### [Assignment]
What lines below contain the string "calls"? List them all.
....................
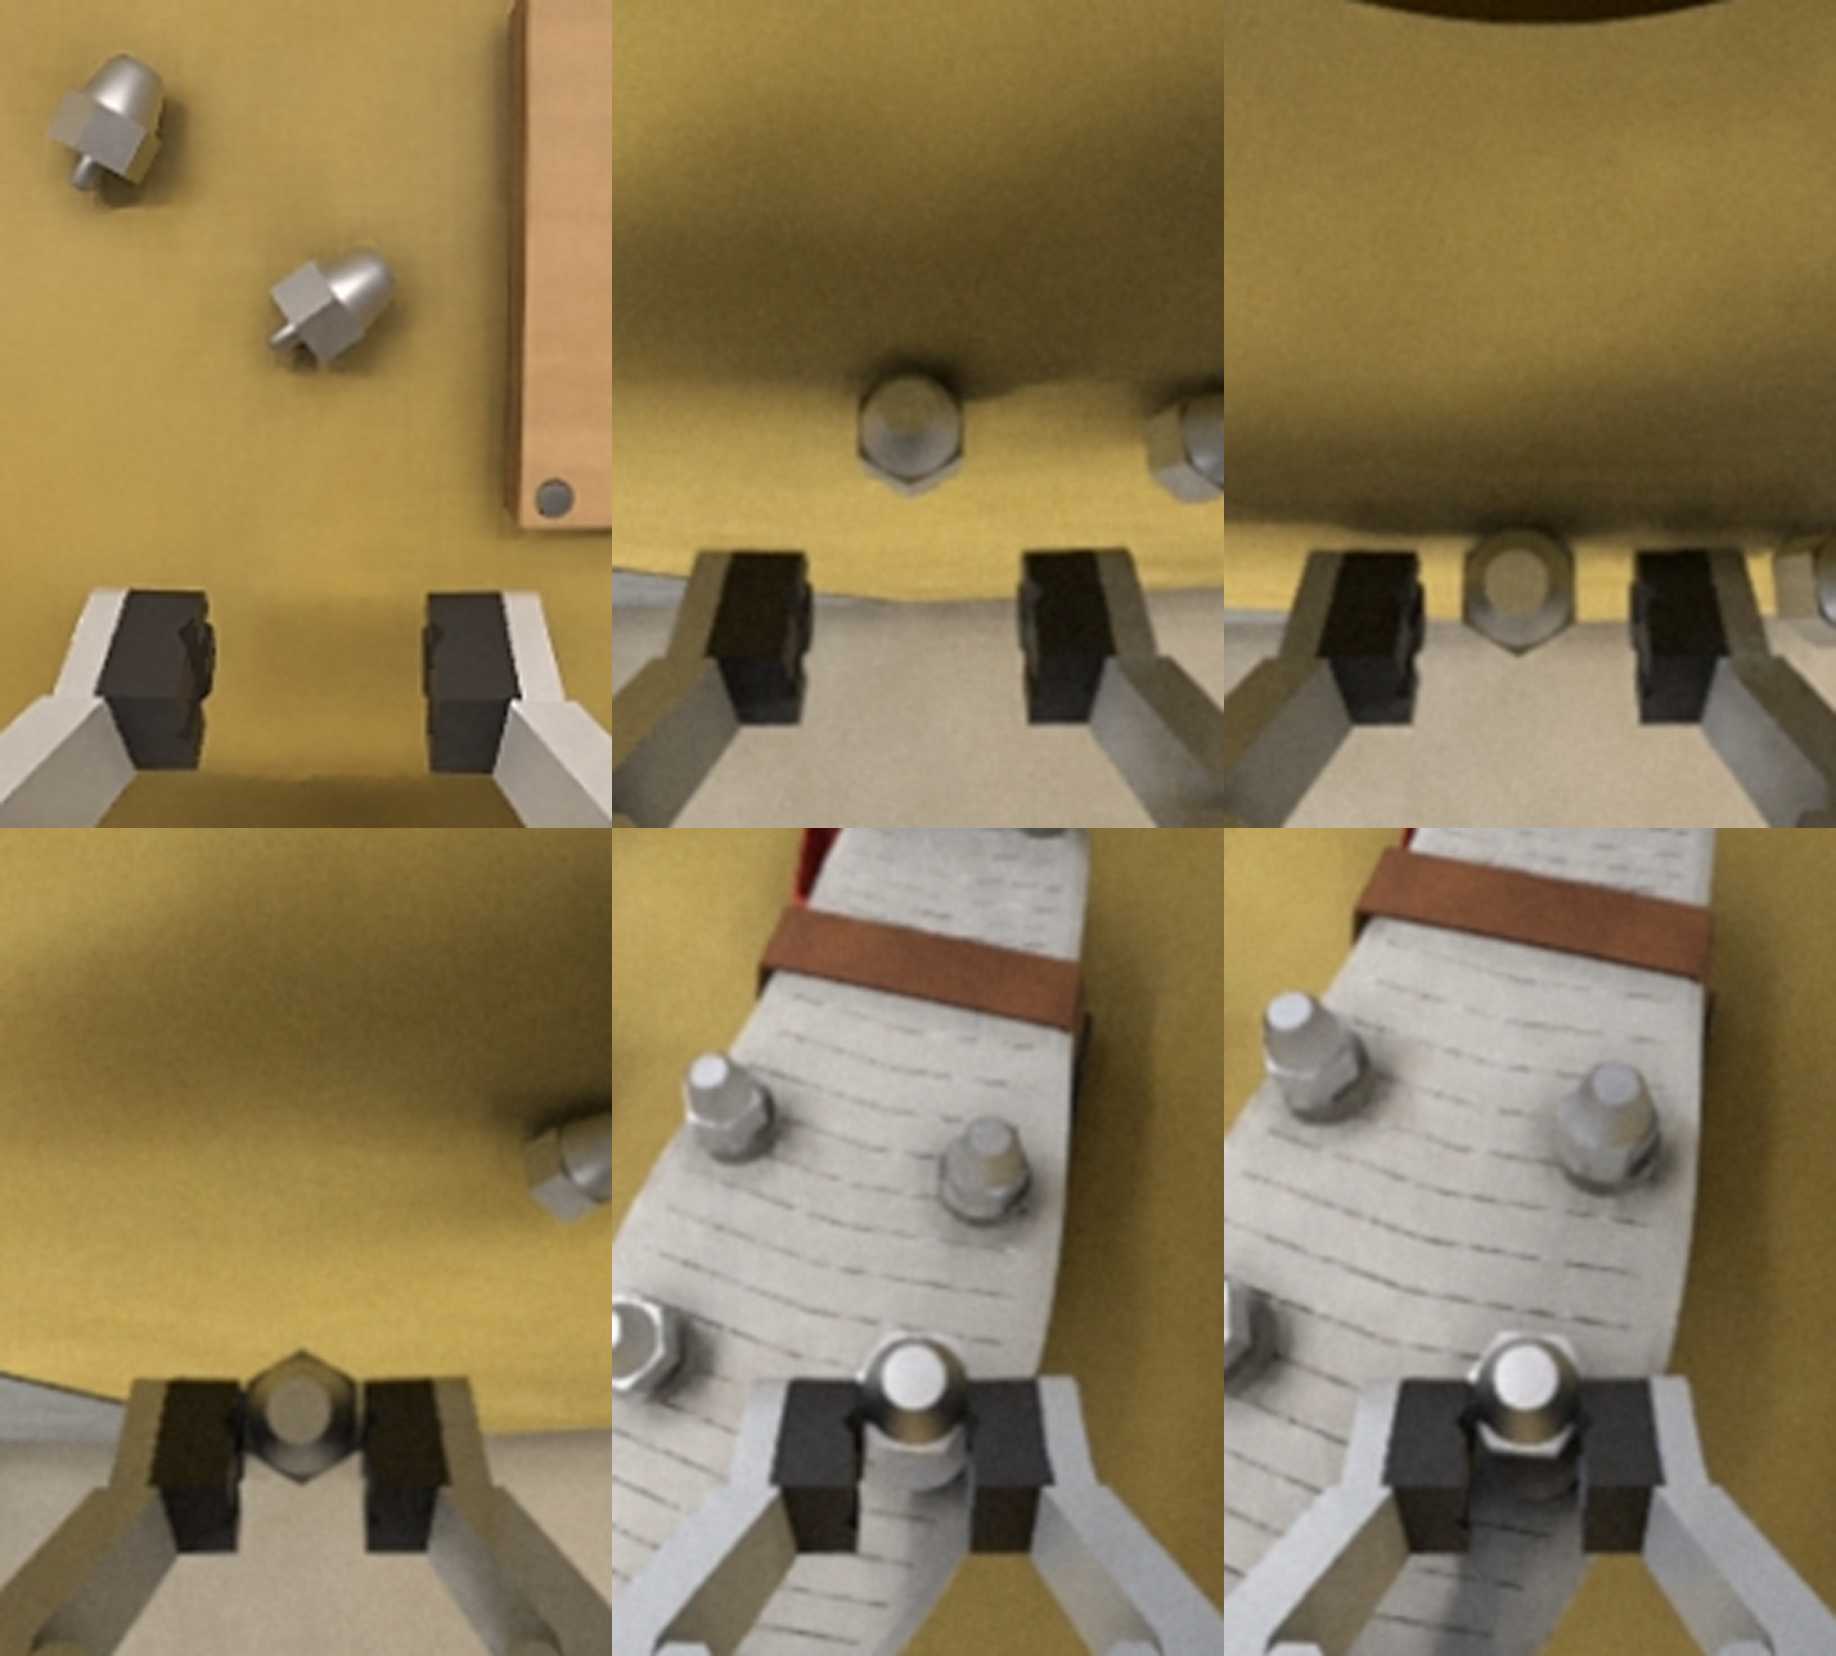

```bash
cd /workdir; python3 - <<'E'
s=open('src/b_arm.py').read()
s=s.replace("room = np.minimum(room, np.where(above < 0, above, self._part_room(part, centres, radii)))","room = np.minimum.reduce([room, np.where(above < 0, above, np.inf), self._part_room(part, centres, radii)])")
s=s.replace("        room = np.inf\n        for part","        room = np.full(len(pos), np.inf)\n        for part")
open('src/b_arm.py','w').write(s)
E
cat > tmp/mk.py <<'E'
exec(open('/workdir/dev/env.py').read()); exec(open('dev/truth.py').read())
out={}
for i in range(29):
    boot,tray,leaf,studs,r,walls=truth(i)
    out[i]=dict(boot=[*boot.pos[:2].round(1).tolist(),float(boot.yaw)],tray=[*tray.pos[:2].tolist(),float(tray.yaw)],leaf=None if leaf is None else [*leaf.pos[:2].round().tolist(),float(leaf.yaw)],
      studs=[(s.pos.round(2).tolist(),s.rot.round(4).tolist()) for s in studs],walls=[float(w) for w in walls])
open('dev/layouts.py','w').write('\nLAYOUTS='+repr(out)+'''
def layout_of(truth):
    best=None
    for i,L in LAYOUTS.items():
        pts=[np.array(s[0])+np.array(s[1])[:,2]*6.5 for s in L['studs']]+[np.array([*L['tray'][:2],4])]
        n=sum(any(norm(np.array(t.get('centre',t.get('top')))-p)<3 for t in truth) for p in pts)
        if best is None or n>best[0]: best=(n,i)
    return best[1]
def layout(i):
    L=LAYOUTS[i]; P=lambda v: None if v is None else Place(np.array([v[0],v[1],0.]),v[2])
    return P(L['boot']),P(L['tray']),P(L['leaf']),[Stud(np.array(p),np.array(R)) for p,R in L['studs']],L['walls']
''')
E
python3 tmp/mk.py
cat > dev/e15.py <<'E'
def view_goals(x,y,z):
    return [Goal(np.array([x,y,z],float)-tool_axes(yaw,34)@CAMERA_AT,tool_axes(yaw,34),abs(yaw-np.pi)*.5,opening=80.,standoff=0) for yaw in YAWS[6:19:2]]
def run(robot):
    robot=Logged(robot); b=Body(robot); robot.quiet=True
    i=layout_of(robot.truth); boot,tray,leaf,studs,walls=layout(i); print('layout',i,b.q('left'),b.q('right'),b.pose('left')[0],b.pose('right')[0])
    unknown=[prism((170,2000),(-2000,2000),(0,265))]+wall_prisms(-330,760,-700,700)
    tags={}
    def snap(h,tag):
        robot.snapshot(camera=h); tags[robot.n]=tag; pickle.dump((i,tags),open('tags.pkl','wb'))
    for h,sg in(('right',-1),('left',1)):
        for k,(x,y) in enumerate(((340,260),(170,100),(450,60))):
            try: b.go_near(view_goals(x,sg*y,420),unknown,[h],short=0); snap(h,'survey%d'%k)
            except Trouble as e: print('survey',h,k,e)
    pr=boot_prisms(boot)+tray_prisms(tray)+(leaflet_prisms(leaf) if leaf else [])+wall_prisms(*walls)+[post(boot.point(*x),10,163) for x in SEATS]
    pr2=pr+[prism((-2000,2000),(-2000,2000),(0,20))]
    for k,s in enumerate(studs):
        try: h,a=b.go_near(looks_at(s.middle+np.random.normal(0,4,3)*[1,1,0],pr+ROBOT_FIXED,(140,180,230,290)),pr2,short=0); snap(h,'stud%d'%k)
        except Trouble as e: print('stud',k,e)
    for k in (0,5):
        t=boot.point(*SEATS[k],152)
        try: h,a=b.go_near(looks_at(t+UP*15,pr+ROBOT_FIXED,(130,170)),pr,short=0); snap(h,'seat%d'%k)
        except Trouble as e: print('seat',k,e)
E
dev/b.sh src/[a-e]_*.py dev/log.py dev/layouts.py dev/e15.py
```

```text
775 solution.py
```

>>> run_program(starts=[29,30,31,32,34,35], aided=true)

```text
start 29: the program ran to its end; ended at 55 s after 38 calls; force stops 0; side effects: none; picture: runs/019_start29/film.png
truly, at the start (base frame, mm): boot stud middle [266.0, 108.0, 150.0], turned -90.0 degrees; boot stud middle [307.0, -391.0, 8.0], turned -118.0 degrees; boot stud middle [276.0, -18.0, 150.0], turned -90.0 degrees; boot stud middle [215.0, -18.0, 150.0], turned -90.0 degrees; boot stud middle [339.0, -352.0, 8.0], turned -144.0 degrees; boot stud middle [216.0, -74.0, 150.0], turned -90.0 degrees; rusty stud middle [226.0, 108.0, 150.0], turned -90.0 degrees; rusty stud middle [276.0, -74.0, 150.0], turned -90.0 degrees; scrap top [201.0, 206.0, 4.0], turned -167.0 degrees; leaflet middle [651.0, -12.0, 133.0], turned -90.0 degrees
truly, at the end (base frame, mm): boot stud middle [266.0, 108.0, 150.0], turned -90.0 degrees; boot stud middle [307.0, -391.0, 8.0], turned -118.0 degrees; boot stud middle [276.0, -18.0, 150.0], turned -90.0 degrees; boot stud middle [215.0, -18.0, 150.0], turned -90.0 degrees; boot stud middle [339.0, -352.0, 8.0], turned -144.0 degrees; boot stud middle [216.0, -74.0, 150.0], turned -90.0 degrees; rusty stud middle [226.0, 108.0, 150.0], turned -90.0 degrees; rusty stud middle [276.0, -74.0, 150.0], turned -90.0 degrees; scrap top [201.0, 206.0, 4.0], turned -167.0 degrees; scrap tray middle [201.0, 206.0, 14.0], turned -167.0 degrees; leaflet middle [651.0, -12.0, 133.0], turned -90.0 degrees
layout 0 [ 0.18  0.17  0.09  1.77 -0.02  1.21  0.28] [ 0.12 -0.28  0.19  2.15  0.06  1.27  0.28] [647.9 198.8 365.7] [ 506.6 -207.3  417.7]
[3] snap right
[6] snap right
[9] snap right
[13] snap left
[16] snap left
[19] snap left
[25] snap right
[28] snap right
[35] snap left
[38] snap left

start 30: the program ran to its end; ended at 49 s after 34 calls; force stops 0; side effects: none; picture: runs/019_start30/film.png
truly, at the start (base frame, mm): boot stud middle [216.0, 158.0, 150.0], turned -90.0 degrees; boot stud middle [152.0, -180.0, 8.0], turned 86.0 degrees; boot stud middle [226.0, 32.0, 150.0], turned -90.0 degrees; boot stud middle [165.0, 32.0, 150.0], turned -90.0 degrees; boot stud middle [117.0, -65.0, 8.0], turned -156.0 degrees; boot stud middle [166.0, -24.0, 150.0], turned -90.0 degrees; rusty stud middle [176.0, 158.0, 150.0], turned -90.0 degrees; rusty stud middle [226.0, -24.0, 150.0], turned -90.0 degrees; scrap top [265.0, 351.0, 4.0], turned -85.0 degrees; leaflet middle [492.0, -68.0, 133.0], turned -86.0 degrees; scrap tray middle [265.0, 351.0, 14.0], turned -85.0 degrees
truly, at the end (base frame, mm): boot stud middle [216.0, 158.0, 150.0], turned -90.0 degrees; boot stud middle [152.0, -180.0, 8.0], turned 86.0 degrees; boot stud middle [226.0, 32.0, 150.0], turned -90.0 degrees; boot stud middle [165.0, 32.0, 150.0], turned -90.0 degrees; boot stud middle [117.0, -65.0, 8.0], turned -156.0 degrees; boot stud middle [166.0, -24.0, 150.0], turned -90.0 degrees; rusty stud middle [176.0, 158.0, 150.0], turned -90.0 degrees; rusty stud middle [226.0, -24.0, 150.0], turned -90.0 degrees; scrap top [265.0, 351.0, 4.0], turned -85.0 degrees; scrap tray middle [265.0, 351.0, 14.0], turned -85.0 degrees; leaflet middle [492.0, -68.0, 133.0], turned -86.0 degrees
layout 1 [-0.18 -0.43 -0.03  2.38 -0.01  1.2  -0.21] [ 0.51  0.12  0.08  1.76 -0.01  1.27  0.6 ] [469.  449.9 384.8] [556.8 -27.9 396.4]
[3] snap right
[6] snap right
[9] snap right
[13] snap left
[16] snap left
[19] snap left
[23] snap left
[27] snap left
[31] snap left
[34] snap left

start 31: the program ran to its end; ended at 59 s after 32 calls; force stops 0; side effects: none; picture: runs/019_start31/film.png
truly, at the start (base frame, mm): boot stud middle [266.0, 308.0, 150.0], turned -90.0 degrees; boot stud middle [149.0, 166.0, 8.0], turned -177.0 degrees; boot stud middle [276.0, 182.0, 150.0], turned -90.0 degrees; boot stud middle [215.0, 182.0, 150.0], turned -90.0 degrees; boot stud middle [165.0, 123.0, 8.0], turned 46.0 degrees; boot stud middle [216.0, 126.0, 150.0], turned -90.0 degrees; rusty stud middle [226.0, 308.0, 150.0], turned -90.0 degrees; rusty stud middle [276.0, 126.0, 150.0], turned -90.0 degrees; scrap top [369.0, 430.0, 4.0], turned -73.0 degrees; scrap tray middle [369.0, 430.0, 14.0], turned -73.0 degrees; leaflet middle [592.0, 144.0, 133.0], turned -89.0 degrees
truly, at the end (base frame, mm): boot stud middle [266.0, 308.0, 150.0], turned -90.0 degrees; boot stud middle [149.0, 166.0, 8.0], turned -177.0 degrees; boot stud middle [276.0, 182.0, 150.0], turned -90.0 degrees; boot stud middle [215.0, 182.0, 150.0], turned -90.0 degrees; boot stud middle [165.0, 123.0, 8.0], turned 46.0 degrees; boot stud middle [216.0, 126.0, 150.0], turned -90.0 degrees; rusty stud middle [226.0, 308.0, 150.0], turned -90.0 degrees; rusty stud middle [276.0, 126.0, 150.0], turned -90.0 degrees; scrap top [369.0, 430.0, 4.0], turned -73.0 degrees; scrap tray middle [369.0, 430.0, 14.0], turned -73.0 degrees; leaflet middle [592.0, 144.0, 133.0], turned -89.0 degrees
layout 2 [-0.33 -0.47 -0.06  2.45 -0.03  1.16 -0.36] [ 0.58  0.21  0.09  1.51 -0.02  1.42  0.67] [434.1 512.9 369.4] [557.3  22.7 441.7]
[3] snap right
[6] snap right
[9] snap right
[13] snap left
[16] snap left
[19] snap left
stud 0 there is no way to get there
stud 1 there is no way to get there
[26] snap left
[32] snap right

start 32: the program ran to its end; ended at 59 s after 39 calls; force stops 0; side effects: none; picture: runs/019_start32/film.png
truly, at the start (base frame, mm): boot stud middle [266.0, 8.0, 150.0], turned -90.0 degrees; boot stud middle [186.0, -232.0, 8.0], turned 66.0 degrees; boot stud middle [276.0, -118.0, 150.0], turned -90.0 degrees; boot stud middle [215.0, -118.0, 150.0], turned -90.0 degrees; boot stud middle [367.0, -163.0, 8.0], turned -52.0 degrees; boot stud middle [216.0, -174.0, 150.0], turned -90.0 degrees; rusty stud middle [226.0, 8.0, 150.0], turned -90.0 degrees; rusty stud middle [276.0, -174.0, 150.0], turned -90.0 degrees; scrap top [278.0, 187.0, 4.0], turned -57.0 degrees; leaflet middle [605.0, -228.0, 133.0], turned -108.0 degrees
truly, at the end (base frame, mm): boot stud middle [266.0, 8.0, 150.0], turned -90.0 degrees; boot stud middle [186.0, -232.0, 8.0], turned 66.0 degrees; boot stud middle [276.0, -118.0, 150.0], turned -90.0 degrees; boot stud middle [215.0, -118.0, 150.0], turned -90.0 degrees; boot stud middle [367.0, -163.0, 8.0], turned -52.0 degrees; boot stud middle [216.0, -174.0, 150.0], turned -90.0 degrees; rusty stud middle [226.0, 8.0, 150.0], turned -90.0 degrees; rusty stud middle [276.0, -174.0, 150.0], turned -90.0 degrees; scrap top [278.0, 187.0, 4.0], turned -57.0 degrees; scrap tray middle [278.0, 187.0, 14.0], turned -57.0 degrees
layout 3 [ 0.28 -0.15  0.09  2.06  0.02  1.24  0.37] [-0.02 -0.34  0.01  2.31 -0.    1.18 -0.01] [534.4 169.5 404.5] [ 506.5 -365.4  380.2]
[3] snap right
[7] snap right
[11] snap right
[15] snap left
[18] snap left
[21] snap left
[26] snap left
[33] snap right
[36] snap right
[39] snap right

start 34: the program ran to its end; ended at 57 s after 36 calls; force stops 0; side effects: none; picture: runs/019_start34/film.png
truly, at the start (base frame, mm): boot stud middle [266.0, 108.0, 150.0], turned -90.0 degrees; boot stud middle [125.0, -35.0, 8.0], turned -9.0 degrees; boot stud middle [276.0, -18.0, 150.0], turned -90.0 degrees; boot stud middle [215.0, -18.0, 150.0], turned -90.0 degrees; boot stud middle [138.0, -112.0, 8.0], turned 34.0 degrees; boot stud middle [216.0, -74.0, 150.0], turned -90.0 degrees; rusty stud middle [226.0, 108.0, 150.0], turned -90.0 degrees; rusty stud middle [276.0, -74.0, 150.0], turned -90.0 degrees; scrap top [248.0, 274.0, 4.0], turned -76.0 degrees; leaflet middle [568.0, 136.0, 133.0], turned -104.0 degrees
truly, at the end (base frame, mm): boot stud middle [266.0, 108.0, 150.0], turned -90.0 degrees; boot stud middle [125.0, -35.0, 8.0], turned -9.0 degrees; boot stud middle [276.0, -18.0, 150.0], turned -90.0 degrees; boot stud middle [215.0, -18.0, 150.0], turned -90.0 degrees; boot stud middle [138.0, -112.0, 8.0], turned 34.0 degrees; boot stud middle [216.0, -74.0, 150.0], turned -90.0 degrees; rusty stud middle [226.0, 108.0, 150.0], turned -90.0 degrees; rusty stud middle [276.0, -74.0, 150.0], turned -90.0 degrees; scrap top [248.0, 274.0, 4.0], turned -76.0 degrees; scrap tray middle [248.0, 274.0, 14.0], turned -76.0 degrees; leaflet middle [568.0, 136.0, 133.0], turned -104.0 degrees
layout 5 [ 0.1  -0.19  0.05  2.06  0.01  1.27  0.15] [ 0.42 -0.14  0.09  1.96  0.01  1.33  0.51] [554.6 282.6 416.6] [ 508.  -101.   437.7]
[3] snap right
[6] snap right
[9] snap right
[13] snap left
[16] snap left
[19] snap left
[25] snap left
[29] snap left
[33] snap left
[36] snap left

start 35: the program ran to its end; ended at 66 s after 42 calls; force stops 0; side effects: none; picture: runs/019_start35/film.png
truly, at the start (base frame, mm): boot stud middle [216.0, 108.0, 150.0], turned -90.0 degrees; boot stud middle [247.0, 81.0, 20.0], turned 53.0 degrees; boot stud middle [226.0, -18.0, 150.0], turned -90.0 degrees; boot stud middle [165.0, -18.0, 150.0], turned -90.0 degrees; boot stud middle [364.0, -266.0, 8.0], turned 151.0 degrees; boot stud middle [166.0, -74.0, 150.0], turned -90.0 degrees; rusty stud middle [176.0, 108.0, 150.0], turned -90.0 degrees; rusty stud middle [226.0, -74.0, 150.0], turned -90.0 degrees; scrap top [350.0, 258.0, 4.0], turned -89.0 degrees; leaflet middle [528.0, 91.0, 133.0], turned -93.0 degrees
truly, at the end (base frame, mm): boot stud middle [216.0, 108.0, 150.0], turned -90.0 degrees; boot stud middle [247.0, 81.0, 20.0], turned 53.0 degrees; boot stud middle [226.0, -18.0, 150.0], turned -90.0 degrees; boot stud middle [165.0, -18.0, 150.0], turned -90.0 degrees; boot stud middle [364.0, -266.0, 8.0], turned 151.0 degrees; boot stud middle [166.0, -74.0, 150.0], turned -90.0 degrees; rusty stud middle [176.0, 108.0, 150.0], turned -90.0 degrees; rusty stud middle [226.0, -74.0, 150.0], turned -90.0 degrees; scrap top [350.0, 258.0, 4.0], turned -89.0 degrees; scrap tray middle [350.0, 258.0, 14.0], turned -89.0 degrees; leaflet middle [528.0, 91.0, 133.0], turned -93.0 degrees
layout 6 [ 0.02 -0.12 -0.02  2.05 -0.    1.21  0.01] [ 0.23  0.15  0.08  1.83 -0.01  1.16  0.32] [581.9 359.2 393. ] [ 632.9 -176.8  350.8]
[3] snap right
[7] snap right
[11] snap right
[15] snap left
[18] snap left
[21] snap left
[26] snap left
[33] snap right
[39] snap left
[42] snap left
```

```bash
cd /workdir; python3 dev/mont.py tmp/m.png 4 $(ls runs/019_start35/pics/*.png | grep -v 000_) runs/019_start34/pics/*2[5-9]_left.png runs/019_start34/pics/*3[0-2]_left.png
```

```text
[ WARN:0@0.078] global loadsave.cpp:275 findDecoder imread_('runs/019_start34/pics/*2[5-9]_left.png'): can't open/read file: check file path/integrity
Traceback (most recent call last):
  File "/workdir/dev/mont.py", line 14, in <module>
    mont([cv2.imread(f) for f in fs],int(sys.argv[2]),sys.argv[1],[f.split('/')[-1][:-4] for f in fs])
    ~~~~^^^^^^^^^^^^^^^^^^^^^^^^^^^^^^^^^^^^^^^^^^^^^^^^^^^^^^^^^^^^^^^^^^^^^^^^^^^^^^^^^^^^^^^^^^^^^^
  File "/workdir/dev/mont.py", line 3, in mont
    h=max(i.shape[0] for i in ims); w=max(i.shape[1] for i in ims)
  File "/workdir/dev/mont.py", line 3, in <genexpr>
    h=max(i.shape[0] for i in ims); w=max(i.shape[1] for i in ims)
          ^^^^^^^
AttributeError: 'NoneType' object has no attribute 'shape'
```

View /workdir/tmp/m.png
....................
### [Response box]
start 29: the program ran to its end; ended at 55 s after 38 calls; force stops 0; side effects: none; picture: runs/019_start29/film.png
start 30: the program ran to its end; ended at 49 s after 34 calls; force stops 0; side effects: none; picture: runs/019_start30/film.png
start 31: the program ran to its end; ended at 59 s after 32 calls; force stops 0; side effects: none; picture: runs/019_start31/film.png
start 32: the program ran to its end; ended at 59 s after 39 calls; force stops 0; side effects: none; picture: runs/019_start32/film.png
start 34: the program ran to its end; ended at 57 s after 36 calls; force stops 0; side effects: none; picture: runs/019_start34/film.png
start 35: the program ran to its end; ended at 66 s after 42 calls; force stops 0; side effects: none; picture: runs/019_start35/film.png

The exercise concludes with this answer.